Some fear the signs would blight England's picturesque and historic churches, some of which date back a thousand years. Visitors to Westminster Abbey, Canterbury Cathedral, York Minster, and other great churches will be confronted by a "No Smoking" sign before entering the holy premises.

Officials will also insist that mosques, synagogues and temples also indicate that they are no-smoking establishments.

Offices, factories, shops, pubs, bars, restaurants, membership clubs, public transport and work vehicles that are used by more than one person will also be Smoke Free zones from July 1.

Those who control or manage premises designated as smoke-free will be committing an offense if they fail to stop people smoking. There is also a legal duty to display no-smoking signs.
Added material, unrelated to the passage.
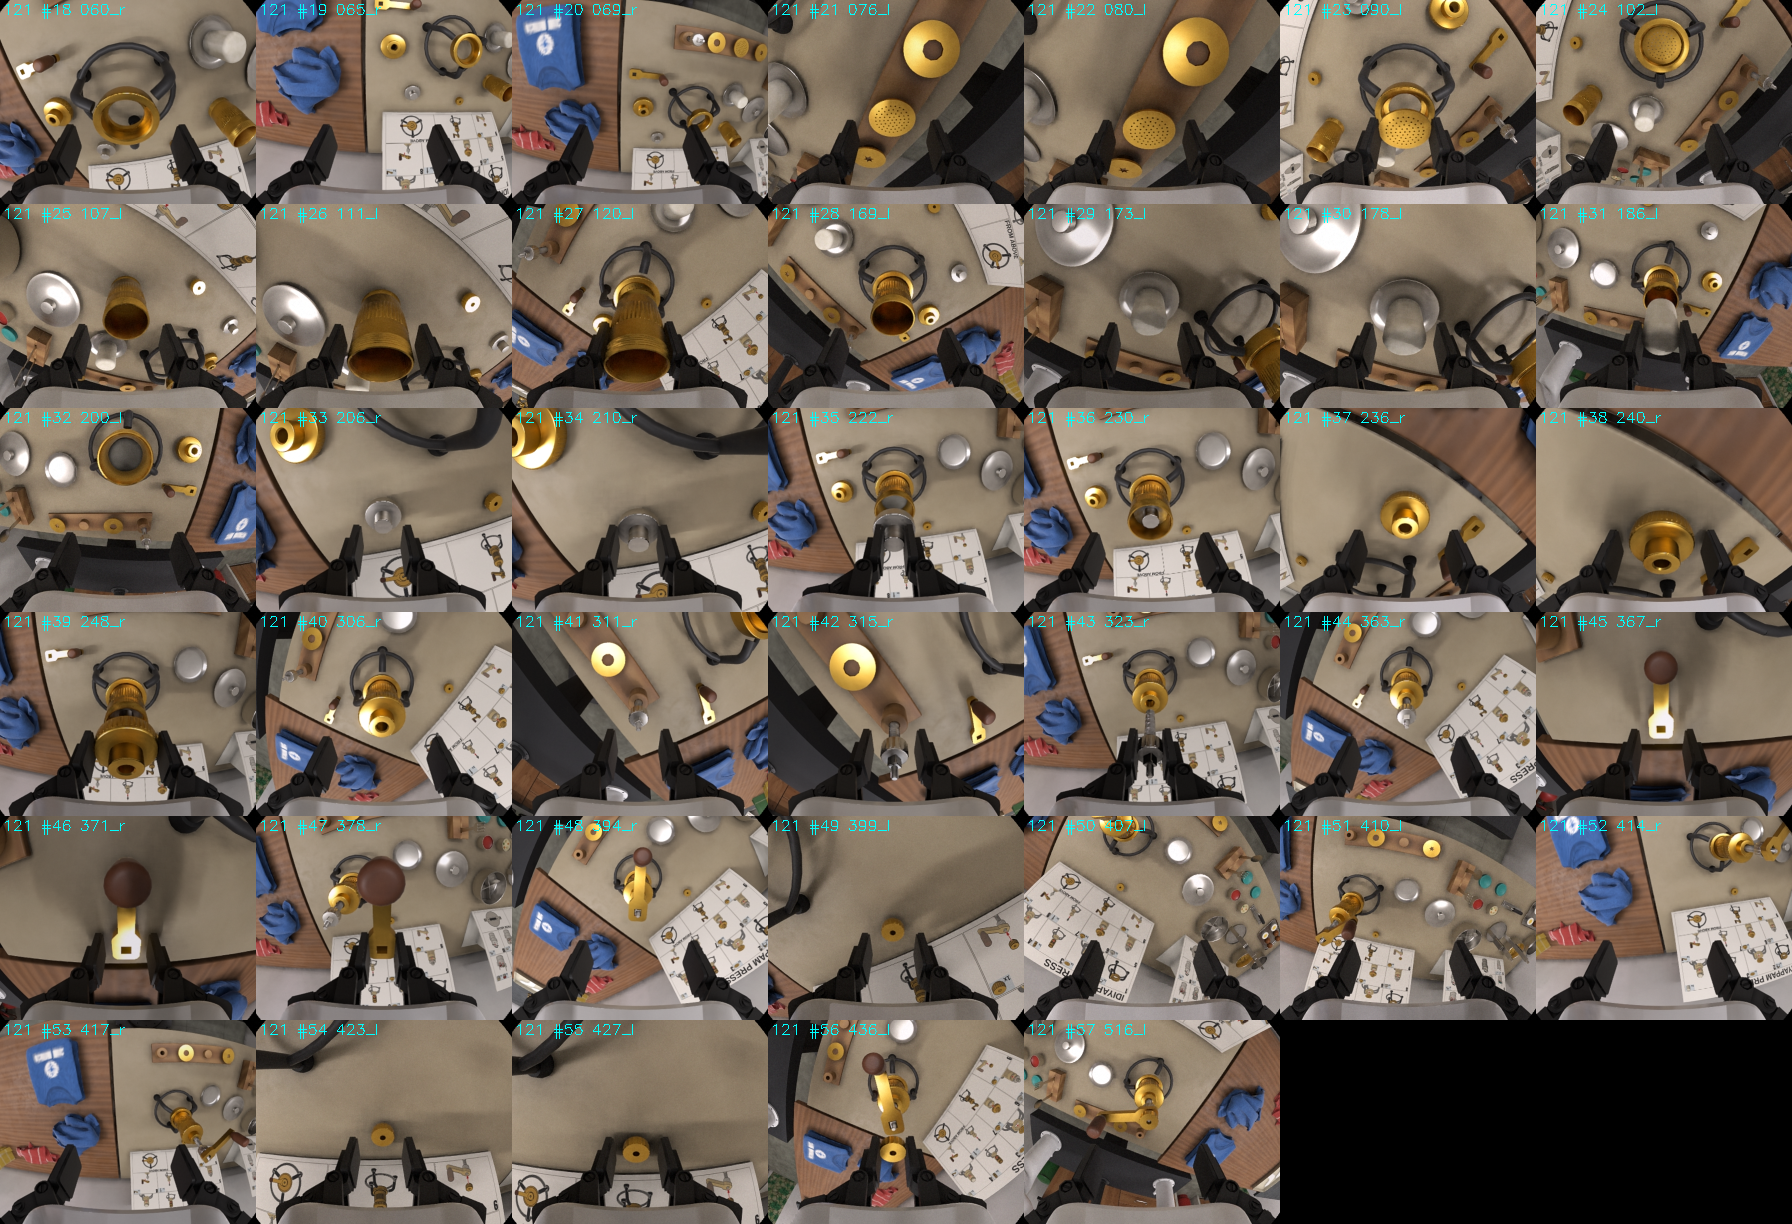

Indoor smoking rooms, now provided by many employers for their staff, will no longer be allowed. Workers will now have to go outside to smoke.

Employers are not required to provide outside smoking shelters. If they do so they must ensure that these shelters are not enclosed, or "substantially" enclosed. West Lancashire District Council has already told its staff that they will not be allowed to take outside smoking breaks during working hours.

Local councils are training staff to enforce the new No Smoking law.

Nicotine addicts risk a fine of 占200 ($400) if they light up in the wrong place.

Similar bans on smoking in enclosed public places are already in force in Scotland and Wales.

British campaigners are now demanding a ban on smoking while driving. The Local Authority Road Safety Officers' Association, which represents the councils responsible for maintaining the country's roads, will soon meet government transport officials to ask that smoking while at the wheel should be made illegal.

The association says there is the risk of an accident when drivers take their hands off the wheel to find, light and smoke cigarettes. Lighted cigarettes can be a danger if they are dropped, or blow back into a vehicle after being thrown out of a window. It fears that the July 1 ban on smoking in public premises may lead to more people smoking in their cars.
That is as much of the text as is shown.